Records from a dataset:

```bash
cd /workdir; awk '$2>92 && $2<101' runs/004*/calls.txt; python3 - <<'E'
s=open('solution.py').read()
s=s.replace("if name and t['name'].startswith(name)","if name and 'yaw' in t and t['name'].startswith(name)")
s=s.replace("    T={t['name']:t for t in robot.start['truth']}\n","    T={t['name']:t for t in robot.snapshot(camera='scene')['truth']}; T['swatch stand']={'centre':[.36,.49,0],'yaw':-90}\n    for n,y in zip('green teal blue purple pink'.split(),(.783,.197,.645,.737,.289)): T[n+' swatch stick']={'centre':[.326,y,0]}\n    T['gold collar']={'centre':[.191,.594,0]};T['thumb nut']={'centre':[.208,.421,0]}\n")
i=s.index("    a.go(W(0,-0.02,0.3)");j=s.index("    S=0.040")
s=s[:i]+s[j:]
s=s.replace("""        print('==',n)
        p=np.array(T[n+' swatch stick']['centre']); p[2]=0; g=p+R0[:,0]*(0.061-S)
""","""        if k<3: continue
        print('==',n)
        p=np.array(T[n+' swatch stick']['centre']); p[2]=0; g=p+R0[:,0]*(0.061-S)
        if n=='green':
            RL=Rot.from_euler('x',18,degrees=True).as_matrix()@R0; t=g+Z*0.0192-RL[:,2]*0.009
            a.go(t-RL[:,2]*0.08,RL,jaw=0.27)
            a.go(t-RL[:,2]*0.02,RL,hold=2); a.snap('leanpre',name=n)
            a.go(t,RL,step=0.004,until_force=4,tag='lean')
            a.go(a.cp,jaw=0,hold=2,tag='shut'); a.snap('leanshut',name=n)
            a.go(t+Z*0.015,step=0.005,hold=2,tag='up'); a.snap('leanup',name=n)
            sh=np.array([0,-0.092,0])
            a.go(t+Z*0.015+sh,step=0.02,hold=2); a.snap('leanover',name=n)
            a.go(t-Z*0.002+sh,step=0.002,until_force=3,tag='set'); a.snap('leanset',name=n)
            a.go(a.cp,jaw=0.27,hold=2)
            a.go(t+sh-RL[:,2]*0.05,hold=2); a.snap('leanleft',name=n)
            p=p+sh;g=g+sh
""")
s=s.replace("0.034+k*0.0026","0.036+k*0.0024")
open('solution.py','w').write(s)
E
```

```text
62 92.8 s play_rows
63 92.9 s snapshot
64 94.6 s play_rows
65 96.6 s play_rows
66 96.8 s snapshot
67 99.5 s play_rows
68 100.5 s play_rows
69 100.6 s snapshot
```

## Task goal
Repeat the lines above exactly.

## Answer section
```bash
cd /workdir; awk '$2>92 && $2<101' runs/004*/calls.txt; python3 - <<'E'
s=open('solution.py').read()
s=s.replace("if name and t['name'].startswith(name)","if name and 'yaw' in t and t['name'].startswith(name)")
s=s.replace("    T={t['name']:t for t in robot.start['truth']}\n","    T={t['name']:t for t in robot.snapshot(camera='scene')['truth']}; T['swatch stand']={'centre':[.36,.49,0],'yaw':-90}\n    for n,y in zip('green teal blue purple pink'.split(),(.783,.197,.645,.737,.289)): T[n+' swatch stick']={'centre':[.326,y,0]}\n    T['gold collar']={'centre':[.191,.594,0]};T['thumb nut']={'centre':[.208,.421,0]}\n")
i=s.index("    a.go(W(0,-0.02,0.3)");j=s.index("    S=0.040")
s=s[:i]+s[j:]
s=s.replace("""        print('==',n)
        p=np.array(T[n+' swatch stick']['centre']); p[2]=0; g=p+R0[:,0]*(0.061-S)
""","""        if k<3: continue
        print('==',n)
        p=np.array(T[n+' swatch stick']['centre']); p[2]=0; g=p+R0[:,0]*(0.061-S)
        if n=='green':
            RL=Rot.from_euler('x',18,degrees=True).as_matrix()@R0; t=g+Z*0.0192-RL[:,2]*0.009
            a.go(t-RL[:,2]*0.08,RL,jaw=0.27)
            a.go(t-RL[:,2]*0.02,RL,hold=2); a.snap('leanpre',name=n)
            a.go(t,RL,step=0.004,until_force=4,tag='lean')
            a.go(a.cp,jaw=0,hold=2,tag='shut'); a.snap('leanshut',name=n)
            a.go(t+Z*0.015,step=0.005,hold=2,tag='up'); a.snap('leanup',name=n)
            sh=np.array([0,-0.092,0])
            a.go(t+Z*0.015+sh,step=0.02,hold=2); a.snap('leanover',name=n)
            a.go(t-Z*0.002+sh,step=0.002,until_force=3,tag='set'); a.snap('leanset',name=n)
            a.go(a.cp,jaw=0.27,hold=2)
            a.go(t+sh-RL[:,2]*0.05,hold=2); a.snap('leanleft',name=n)
            p=p+sh;g=g+sh
""")
s=s.replace("0.034+k*0.0026","0.036+k*0.0024")
open('solution.py','w').write(s)
E
```

```text
62 92.8 s play_rows
63 92.9 s snapshot
64 94.6 s play_rows
65 96.6 s play_rows
66 96.8 s snapshot
67 99.5 s play_rows
68 100.5 s play_rows
69 100.6 s snapshot
```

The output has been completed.